Bordering on desperation now, I throw a few more items into my basket – four shrivelled carrots and a tattered leek, and then a bottle of tonic water. I search for a lemon but there are none, save the ones made of bright yellow squeezy plastic. There are no potatoes left either, so I grab a packet of Smash and, because I am already beyond cooking anything from scratch, a tinned steak and kidney pie.
Finally, I reach the till. The assembled group there has been in no hurry to move on, happy to let Bridie ask her questions and to listen with interest to my answers. Their judgement hovers above my head like a sparrowhawk intent on its prey. I set the basket down and adjust my grip on my soggy, smelly daughter, thankful that she’s fallen quiet at last. When I glance over my shoulder I realise that her silence is a result of the chocolate buttons Bridie is feeding her, which Daisy is dribbling down the back of my suede jacket. I bought this jacket in another lifetime, when I had money and a lifestyle that went with such luxurious garb. Now I wear it because I can’t afford to buy anything more practical. I’m aware how it must look, though. Like its owner, this jacket doesn’t belong here.
I smile at Morag behind the till. The group of women watch, assessing each item as Morag rings it up and then packs it into a cardboard box, emblazoned with a logo, which reminds me . . . ‘Oh, and a bottle of gin, too, please.’
She reaches one down from the shelf behind her and I carefully avoid catching the eye of any of the other women. Their unspoken judgement hangs even more heavily in the air. I pay and then look up at last with a defiant smile at the assembled company.
‘Hello, Lexie,’ says a blonde-haired young woman with a pushchair, from which an immaculately dressed toddler, just a little older than Daisy, watches the scene with wide blue eyes. It takes me a second to recognise her.
‘Elspeth? Hi. It’s good to see you. And you have a wee one too now?’
We were friends at school, but lost touch when I moved south.
She nods. But makes no further attempt at conversation.
Awkwardly, I bend to gather up the cardboard box of groceries, balancing the weight of Daisy in my other arm. She smiles beatifically at Bridie, Morag, Elspeth and the other womenfolk, her cheeks flushed, her eyelashes spiky with her recent tears.
‘Here,’ says Bridie, ‘let me give you a hand with that.’
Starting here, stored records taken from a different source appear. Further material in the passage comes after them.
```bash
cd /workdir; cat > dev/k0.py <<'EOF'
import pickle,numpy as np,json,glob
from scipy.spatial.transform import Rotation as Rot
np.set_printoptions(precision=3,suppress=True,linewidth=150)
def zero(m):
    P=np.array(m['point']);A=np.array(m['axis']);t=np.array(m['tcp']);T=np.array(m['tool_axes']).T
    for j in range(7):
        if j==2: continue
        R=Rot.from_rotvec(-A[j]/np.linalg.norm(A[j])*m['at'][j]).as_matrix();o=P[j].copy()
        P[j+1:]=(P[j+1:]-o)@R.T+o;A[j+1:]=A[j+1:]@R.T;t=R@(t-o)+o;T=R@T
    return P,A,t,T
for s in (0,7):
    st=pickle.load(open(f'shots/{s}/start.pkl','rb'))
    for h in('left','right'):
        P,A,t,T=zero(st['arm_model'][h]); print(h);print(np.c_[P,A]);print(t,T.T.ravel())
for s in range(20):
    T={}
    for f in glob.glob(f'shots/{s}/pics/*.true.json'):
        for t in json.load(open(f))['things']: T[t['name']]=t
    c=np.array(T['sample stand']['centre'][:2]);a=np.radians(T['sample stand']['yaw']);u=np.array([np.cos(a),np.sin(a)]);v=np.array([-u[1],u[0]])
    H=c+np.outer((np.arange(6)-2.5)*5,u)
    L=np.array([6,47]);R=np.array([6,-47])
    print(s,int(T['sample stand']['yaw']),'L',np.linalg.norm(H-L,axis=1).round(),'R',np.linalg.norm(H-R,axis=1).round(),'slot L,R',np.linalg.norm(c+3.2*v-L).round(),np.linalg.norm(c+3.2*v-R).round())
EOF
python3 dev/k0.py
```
She tries to take the box of groceries from me, but I shake my head. If she sees that my car is packed to the roof with my worldly belongings it’ll be a dead giveaway: as well as clearly doing a very poor job of raising my fatherless child, she’ll know that I have slunk back to Ardtuath, homeless, my tail between my legs, my career in tatters, several months too late to care for my poor abandoned mother in the last days of her life.
‘Don’t worry, I can manage. If you could maybe just open the door for me? Thanks.’
As I balance the box on the bonnet of the car and dig in my bag for my keys, the tinned pie topples and clatters on to the tarmac. Behind the window of the shop, several faces turn in our direction.
I open the door and bundle Daisy into her car seat. Not surprisingly, she makes her thoughts on this outrage known at the top of her lungs. I wrestle the straps over her flailing arms without a word because if I open my mouth I’m not sure I’ll be able to restrain myself either from swearing loud and long or bursting into tears.
I turn to pick up the pie from the road. But Elspeth stands there, her big-eyed baby gazing up at me inscrutably from her pushchair.
‘Here,’ she says, holding out the dented tin.
‘Thanks. Not much of a supper, but it’ll have to do for tonight.’ My embarrassment and shame make me babble nervously.
Elspeth nods, glancing through the windows of the car, taking in the box of kitchen stuff and the desk lamp that are wedged against the glass. She looks as if she’s about to say something, then thinks better of it and turns her pushchair around. ‘Be seeing you.’
‘Yeah.’ I stand there lamely for a moment, watching as she wheels her fragrant, neatly dressed baby back along the road, turning in at the gate of one of the houses that overlook the harbour before manoeuvring the pushchair through its yellow-painted front door.
Then I ease my stiff limbs back into the driver’s seat and take a deep breath before turning the key in the ignition. ‘Right then, Daisy,’ I say, as cheerfully as I can, hoping she doesn’t hear the wobble in my voice, ‘Keeper’s Cottage, here we come.’
The sound of knocking awakens me the next morning. After being up into the small hours, the pair of us had at long last collapsed and fallen into a deep, deep sleep before the dawn began to suffuse the sky beyond the hills.